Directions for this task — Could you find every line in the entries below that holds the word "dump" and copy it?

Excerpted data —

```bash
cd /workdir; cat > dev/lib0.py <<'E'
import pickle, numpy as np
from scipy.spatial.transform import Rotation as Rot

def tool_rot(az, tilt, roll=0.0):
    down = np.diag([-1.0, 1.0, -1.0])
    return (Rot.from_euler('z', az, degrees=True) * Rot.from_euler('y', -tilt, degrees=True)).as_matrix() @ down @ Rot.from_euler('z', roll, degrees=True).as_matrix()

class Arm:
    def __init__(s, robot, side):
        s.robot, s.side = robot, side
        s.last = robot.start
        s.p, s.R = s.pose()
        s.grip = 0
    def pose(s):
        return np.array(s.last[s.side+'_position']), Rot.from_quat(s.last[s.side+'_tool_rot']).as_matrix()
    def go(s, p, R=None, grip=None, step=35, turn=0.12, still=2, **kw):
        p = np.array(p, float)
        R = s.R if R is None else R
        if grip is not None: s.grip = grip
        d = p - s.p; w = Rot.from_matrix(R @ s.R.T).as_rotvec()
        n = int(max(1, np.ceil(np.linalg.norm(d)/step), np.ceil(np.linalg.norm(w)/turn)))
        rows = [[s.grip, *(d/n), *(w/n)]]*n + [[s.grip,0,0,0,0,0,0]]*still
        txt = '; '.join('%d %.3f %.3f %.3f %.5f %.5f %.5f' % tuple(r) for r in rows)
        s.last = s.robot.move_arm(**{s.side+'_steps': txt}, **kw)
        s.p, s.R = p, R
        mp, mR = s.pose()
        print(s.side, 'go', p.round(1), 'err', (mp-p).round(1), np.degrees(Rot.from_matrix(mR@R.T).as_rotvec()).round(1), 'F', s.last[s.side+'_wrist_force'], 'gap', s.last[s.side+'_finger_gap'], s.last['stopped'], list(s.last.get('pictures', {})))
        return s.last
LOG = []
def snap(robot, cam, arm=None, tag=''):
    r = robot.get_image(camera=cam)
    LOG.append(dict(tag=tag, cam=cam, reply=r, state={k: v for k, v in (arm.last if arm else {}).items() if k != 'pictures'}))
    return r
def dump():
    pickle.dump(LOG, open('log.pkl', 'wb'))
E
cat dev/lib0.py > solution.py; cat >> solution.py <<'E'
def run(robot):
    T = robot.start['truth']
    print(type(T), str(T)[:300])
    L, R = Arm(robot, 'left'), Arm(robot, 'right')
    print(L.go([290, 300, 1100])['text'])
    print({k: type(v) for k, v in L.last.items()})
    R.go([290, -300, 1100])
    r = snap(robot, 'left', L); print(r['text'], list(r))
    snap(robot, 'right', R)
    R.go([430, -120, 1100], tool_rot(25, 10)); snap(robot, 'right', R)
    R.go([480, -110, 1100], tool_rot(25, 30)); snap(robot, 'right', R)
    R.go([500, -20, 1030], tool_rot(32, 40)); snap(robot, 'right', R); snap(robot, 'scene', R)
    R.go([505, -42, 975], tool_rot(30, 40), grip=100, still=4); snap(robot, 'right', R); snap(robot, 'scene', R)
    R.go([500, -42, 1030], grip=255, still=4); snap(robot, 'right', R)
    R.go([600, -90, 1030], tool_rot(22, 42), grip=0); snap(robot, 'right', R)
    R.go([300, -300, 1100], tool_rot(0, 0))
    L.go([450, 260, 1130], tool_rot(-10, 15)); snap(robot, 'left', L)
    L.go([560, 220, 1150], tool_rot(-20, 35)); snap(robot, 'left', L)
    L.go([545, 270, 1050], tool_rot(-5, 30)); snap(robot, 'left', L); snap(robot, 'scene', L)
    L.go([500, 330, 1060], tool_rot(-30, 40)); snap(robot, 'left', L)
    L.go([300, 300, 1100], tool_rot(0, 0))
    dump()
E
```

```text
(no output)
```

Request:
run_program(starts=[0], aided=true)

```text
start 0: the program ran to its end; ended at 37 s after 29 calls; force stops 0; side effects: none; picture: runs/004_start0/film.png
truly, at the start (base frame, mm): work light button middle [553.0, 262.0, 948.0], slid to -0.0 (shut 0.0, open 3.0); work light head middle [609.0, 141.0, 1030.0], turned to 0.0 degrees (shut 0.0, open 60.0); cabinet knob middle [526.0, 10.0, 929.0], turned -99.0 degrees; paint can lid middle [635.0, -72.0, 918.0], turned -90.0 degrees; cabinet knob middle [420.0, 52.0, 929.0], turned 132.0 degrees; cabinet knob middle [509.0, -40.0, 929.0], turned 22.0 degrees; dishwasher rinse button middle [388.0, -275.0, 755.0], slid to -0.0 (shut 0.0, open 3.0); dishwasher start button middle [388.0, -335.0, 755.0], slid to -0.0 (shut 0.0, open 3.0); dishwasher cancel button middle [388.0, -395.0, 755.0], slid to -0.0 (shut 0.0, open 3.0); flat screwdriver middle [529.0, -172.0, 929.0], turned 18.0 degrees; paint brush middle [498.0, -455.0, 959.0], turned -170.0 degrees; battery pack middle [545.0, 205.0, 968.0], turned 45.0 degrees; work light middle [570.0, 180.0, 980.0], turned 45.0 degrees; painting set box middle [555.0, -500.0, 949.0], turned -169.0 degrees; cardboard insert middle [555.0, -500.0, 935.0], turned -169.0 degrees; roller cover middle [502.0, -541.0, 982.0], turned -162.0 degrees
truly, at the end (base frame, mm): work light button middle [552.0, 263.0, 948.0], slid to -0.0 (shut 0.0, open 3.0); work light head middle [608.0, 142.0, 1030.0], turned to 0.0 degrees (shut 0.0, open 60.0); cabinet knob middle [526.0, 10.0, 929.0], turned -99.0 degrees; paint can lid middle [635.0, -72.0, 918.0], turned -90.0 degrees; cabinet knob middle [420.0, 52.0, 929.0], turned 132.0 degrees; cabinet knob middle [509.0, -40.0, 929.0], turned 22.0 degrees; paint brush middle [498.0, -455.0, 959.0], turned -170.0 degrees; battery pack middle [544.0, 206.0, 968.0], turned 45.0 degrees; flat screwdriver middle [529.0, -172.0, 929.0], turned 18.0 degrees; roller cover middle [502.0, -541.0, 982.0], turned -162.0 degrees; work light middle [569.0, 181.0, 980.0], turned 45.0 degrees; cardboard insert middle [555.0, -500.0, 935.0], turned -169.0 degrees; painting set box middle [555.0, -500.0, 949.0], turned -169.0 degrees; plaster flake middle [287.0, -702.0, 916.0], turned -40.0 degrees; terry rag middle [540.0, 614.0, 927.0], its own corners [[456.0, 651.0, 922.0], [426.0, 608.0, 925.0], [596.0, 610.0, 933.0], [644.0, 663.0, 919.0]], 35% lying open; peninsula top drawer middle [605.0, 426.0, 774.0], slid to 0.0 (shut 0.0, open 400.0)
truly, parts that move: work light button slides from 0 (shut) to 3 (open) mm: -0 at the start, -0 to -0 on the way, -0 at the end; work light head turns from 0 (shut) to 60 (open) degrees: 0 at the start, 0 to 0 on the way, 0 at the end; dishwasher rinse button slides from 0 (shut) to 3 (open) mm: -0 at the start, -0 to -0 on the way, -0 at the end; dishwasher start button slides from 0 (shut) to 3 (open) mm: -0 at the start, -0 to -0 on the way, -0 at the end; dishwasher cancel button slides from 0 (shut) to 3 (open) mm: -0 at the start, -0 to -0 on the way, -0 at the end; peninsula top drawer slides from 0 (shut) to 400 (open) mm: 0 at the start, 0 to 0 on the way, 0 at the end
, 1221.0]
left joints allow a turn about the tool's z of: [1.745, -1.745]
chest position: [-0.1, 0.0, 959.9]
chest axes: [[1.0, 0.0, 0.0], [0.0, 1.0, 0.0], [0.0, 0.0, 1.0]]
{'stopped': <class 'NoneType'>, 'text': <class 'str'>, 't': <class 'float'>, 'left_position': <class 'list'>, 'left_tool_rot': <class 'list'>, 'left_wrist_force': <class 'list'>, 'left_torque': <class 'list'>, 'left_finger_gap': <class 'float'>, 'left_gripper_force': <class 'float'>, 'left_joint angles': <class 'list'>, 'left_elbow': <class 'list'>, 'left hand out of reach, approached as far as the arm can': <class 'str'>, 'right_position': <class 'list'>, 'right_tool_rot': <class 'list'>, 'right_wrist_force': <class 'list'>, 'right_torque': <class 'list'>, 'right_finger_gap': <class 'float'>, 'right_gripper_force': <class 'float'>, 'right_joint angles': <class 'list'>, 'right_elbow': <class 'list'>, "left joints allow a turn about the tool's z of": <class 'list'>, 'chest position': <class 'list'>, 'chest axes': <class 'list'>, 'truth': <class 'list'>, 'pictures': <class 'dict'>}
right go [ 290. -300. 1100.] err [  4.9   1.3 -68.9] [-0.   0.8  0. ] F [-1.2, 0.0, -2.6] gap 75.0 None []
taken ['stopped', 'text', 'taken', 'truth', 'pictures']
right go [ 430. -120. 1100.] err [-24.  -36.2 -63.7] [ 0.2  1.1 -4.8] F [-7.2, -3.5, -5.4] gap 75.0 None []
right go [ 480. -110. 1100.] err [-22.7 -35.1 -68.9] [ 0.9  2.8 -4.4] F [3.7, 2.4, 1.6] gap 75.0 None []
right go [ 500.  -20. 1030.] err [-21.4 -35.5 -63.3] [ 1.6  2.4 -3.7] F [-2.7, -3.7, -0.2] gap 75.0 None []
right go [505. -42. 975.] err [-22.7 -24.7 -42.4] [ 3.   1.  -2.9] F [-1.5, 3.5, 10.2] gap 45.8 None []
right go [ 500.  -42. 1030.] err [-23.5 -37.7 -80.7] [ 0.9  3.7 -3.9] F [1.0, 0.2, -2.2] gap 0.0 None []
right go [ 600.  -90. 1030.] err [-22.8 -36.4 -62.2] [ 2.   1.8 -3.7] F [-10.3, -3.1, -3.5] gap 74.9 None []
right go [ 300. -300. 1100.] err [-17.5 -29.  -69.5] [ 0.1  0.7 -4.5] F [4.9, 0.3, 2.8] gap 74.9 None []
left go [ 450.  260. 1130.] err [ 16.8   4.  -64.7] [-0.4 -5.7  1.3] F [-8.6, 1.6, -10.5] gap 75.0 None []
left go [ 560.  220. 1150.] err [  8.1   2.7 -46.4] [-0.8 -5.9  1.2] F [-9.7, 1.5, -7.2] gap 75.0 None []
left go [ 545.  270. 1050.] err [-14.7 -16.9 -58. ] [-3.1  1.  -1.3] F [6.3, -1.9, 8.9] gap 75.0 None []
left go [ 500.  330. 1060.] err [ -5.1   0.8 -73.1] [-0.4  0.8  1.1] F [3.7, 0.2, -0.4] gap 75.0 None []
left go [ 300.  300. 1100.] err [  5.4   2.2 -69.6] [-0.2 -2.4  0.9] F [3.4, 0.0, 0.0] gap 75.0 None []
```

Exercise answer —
def dump():
    pickle.dump(LOG, open('log.pkl', 'wb'))
    dump()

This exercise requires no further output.